My life. My actual physical life. There is a lot going on under our skin that makes the body function. Little intricate cells and fluids that work together normally… or they don’t work like their supposed to and they cause pain. They cause the body not to work properly. This year my amazing team of doctors found cancer and adhesions. Enough was removed. During one of the scariest times I had enough radiation pumping through my body for 3 days that I couldn’t touch or get close to my children. So much for organic eating, right? It has been a scary year and there were days/nights I thought I was dying. I was so scared and thought I would not survive the next 24 hours. Blood was pouring out of me and pain was untouched by medicine. This year I fought hard to maintain composure, mostly for my kids. And I made it. Although I am not at my best or healthiest, I am alive. I can feel. I am, above all else, grateful.
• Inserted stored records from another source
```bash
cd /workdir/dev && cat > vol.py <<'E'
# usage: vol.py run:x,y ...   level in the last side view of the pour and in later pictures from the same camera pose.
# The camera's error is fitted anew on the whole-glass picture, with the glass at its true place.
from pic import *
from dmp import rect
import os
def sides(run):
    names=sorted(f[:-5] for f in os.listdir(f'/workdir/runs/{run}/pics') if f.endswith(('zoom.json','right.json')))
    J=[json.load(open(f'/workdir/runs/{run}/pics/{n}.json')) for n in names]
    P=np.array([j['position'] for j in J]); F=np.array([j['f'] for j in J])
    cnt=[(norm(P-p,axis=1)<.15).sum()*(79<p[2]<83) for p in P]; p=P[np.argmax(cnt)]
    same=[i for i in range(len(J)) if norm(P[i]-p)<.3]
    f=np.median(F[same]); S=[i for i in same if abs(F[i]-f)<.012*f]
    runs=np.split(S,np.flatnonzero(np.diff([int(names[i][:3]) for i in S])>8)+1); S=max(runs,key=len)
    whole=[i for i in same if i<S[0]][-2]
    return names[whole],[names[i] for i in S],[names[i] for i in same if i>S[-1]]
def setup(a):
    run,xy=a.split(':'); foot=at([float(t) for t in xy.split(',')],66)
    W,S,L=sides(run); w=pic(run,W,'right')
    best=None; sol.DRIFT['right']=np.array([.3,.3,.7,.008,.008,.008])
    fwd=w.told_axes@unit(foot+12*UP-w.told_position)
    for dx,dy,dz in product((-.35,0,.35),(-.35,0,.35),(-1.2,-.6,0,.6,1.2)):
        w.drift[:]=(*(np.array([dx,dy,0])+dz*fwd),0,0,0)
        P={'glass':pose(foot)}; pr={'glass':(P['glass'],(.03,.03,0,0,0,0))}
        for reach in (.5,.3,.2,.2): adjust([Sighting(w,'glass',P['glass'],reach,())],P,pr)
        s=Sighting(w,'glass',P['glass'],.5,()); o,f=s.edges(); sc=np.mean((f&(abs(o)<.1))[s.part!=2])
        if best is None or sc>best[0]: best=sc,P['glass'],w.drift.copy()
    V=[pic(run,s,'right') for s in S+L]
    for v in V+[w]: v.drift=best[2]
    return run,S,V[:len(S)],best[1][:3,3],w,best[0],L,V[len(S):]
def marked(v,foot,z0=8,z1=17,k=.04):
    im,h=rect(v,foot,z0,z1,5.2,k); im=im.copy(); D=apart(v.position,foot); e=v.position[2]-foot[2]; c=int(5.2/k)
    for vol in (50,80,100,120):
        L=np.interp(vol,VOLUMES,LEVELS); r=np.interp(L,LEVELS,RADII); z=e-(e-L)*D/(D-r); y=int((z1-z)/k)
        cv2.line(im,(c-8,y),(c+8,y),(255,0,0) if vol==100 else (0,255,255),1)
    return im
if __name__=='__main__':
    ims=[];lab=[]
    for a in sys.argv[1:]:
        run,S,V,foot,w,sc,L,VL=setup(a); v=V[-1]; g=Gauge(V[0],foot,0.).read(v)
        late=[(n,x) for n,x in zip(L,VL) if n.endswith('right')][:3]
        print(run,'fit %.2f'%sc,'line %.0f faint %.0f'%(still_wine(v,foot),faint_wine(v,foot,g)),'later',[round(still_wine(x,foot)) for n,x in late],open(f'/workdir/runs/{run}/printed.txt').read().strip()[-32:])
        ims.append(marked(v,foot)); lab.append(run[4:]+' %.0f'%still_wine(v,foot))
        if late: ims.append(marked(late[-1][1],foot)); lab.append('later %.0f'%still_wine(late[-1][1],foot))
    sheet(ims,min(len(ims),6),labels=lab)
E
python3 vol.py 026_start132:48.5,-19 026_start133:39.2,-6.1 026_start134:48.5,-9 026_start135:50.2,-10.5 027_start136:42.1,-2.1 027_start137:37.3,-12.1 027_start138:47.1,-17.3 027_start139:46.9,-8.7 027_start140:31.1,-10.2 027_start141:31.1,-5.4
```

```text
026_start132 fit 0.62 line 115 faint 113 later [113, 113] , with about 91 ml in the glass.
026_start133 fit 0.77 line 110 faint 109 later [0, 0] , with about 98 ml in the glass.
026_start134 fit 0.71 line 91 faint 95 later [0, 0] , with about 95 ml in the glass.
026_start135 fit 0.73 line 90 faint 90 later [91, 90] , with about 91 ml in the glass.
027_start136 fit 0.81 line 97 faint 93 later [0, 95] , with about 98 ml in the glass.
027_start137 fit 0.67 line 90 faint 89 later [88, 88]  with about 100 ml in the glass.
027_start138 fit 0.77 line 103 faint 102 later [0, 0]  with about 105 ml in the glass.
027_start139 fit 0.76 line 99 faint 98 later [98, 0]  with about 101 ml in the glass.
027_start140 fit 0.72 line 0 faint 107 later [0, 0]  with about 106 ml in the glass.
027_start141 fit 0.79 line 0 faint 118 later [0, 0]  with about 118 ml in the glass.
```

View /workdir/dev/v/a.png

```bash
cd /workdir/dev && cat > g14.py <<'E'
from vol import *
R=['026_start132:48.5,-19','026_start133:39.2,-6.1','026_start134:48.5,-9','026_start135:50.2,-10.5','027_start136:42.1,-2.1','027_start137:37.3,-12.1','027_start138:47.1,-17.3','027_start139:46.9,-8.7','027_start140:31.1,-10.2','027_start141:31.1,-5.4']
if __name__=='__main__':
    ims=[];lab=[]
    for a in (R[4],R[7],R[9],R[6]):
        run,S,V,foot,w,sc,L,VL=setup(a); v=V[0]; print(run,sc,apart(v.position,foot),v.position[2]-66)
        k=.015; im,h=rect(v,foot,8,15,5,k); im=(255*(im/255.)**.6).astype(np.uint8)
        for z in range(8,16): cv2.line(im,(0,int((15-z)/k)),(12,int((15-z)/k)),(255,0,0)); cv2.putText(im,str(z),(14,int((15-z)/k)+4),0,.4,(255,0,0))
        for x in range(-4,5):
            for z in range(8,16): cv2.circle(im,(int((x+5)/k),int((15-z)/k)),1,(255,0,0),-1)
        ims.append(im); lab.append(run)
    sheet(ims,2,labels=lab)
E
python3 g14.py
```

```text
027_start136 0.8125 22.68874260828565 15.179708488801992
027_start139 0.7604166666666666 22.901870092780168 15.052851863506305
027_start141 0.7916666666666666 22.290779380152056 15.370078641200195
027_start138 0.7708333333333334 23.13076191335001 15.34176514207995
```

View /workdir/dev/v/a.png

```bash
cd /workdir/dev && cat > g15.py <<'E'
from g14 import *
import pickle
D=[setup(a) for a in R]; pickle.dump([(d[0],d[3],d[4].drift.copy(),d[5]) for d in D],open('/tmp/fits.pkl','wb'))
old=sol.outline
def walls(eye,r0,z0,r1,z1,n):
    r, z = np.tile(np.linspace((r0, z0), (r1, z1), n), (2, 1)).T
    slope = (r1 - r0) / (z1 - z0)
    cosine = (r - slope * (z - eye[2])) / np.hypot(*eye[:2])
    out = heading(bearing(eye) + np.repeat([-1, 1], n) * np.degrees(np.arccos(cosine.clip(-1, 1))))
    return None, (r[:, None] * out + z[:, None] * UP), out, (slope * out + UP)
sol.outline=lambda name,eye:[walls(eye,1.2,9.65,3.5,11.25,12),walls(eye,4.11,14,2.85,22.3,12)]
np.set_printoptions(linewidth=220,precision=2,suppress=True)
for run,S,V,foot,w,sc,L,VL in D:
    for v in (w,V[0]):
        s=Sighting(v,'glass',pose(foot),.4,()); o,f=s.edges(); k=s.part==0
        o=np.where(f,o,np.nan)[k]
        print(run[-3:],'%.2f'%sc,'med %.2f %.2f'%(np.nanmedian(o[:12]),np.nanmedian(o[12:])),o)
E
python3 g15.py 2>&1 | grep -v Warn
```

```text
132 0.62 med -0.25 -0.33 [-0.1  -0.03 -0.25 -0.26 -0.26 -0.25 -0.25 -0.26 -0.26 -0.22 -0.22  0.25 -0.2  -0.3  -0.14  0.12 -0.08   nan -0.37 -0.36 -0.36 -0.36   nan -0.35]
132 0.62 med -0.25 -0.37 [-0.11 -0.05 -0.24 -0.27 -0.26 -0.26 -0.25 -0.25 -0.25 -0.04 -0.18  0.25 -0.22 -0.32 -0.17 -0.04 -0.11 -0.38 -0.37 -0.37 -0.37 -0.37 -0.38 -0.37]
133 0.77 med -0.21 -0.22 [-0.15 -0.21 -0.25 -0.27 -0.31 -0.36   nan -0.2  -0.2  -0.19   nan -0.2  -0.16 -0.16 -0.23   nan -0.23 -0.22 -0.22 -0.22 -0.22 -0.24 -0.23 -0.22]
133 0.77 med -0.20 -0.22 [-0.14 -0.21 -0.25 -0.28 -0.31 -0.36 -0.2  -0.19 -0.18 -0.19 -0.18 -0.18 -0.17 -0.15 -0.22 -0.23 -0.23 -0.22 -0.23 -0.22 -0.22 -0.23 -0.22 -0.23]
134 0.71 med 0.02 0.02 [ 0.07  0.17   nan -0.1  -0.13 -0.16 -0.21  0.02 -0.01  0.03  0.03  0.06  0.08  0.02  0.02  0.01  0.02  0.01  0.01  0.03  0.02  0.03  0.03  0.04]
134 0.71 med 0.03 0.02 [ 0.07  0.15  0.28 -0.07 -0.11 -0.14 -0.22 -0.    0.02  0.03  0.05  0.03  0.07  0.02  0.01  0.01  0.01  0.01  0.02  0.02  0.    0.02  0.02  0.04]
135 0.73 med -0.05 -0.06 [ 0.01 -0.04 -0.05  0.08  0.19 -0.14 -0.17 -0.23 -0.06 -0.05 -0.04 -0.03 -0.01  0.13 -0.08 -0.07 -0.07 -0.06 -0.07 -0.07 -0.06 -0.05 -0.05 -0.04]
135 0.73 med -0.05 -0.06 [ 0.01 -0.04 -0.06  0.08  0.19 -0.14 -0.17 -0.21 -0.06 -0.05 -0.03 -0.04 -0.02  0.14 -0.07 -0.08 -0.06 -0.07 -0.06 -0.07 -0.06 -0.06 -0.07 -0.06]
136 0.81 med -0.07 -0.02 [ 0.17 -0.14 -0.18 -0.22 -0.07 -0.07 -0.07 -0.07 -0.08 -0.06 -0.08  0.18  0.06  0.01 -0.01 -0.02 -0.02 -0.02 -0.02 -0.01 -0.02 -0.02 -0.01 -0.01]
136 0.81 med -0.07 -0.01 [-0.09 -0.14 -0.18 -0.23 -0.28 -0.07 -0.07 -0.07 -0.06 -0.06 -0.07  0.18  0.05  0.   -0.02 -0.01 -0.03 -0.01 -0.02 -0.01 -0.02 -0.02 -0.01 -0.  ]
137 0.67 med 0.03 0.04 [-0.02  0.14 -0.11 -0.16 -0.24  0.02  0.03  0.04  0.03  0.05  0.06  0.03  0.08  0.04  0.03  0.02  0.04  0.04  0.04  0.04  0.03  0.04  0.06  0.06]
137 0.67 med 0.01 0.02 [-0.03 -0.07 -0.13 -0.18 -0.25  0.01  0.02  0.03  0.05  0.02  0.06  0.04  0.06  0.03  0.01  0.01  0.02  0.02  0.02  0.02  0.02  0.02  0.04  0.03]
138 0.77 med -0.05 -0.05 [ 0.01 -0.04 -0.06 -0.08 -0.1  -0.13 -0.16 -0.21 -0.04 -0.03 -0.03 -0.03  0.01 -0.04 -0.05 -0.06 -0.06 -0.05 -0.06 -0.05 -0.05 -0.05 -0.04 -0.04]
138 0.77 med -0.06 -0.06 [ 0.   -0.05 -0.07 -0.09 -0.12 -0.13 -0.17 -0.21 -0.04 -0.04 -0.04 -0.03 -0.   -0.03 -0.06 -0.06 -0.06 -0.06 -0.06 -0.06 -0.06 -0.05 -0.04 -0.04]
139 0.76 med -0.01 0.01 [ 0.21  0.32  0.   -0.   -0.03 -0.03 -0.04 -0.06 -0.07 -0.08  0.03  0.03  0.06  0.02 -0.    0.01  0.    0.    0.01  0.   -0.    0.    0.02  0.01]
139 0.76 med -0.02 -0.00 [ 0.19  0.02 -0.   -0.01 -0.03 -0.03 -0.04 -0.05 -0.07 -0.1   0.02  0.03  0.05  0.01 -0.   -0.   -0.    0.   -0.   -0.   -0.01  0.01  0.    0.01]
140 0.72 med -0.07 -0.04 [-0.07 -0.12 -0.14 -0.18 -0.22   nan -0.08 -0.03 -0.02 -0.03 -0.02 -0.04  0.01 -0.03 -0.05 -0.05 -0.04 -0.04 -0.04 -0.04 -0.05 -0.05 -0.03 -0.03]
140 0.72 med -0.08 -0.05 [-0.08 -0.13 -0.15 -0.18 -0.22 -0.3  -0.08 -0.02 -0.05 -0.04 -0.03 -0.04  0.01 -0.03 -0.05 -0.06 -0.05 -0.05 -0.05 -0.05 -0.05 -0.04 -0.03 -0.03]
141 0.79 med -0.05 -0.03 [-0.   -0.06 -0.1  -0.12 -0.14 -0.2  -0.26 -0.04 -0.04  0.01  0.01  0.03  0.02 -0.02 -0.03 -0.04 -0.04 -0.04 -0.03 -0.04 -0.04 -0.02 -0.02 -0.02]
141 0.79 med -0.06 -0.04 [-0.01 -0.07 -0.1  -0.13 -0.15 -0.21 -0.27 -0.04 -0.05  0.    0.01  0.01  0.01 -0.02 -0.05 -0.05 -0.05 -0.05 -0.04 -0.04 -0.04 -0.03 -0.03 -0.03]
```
My children. They make me laugh every day. They are joyful. When I want to curl up in a ball and go away, their very existence reminds me to keep breathing in and out.
My marriage. Chris and I have been going through very trying times. We have chosen to fight for “us.” I read recently that a marriage is a covenant. Not a contract. The difference between the two? A contract is between 2 people based on distrust. A covenant is between two people and God and is only broken through death. I learned how to forgive by practicing forgiveness. Had I not, no one would be in my life and I would be a very lonely woman.
My friends and family. People care about me and I care about them. I have made some very understanding friends this year who understand that I can’t get together as often as I would like… and they continue to invite me out with them. I love them. My family has been with me through every heartache, every healing, and lifts me up when I want to crumble. They continue to answer the phone when they see it’s me calling. I am truly grateful for that. There was a time this year when I thought my mom might stop answering because I called everyday freaking out. She never did. She is the first one I call when the doc gives me bad news. First one I call when I want to bow out of marriage and family life. Because I am screwed up and sometimes I want to run away.
Two of my brothers are fathers again (and one for the first time.) I am so grateful that we are growing as a family and my niece and nephew are cue babies. I get to stalk them online and will meet them in February. Grateful and über excited!
My younger brother Ryan… he’s family, I know. But he has been like a big brother who is unbiased and I trust with my life. I tear up just thinking about him. He has been “there” for me through nightmares. He is my best friend right after Chris. Love my other brothers just as much, but Ryan is the only one who can relate to what I’ve gone through. And this year especially he has walked me through hardships I didn’t know I would survive.
This year brought about many new health challenges. I am so grateful to have found a primary care physician who has worked with me and my specialists continually and never made me feel silly about coming to him with concerns. I must have been a real pain in the tush at times and he has been so patient with me. Thanks to him and all of my other doctors I am at a point in my life where I could easily be on double the medicines I was when the year started. In fact, I am taking 75% less medicine than I was. My doses are the lowest they have been in years and my conditions are all under control, on LESS meds. I am thankful for them.
Two years ago I lost one of the best. I lost a piece of my heart when my Grandmom died before her time. Silly thing to be grateful for at year’s end, but I am grateful to have known her. Every day I miss her and I still cry at the thought of saying good-bye to her. It was the worst day of my life. I am grateful she was here and she lives on in my memory, in my heart. I know she is with me everyday and especially now.
My Grandpop passed away this year. Big Guy, I like to call him. Because that’s how I remember him. I miss him like I miss my childhood as he was always there when I look back at that little girl’s life. I am grateful he is with Christ in paradise today. I am grateful that he is not sick or weak or in pain. He is at peace. I am glad he never has to see another hospital bed, ever.
I am grateful for finding myself through writing, journaling, and art. I am finding my former passion in a new way. As the new year approaches I hope to share some of that with you. I took an arts and crafts class last summer and it sparked the love I have for creativity that had been lost as a young girl.
This year I was published again, although this time it was online and not in writing. I also won a blogging award. I am thankful and appreciative that someone I don’t know reads my writing and not only connects with me through it, but shares it with others. It makes me feel humbly proud of writing. I love doing it and I am glad it has purpose other than my own enjoyment.
Grateful for homeschooling. My whole blog is about homeschooling and will continue to be so I don’t need to elaborate on all the reasons why it’s a blessing. It is a huge one for sure.
Most of all I am grateful for forgiveness. Christ made it clear that I cannot live the Christian life. Instead, He must live it through me. He couldn’t live without the Father… “By myself I can do nothing…” John 5:30. Thanks be to Him who lived a perfect life and died a gruesome death that I may be right with God without being perfect. He is the vine and I am the branch that living water flows through. I have been crucified with Him and my old life is gone. My new life is in Him as I am within and He is within. I am joined with the Spirit eternally. Nothing can take Him away. And when I get lost, He finds me. I didn’t choose Him, He chose me when He plucked me out of darkness and brought me into light.
Thanks for reading my post. As I end each one I am thankful that someone reads this because I enjoy writing it. So thank you, I am grateful for you are well.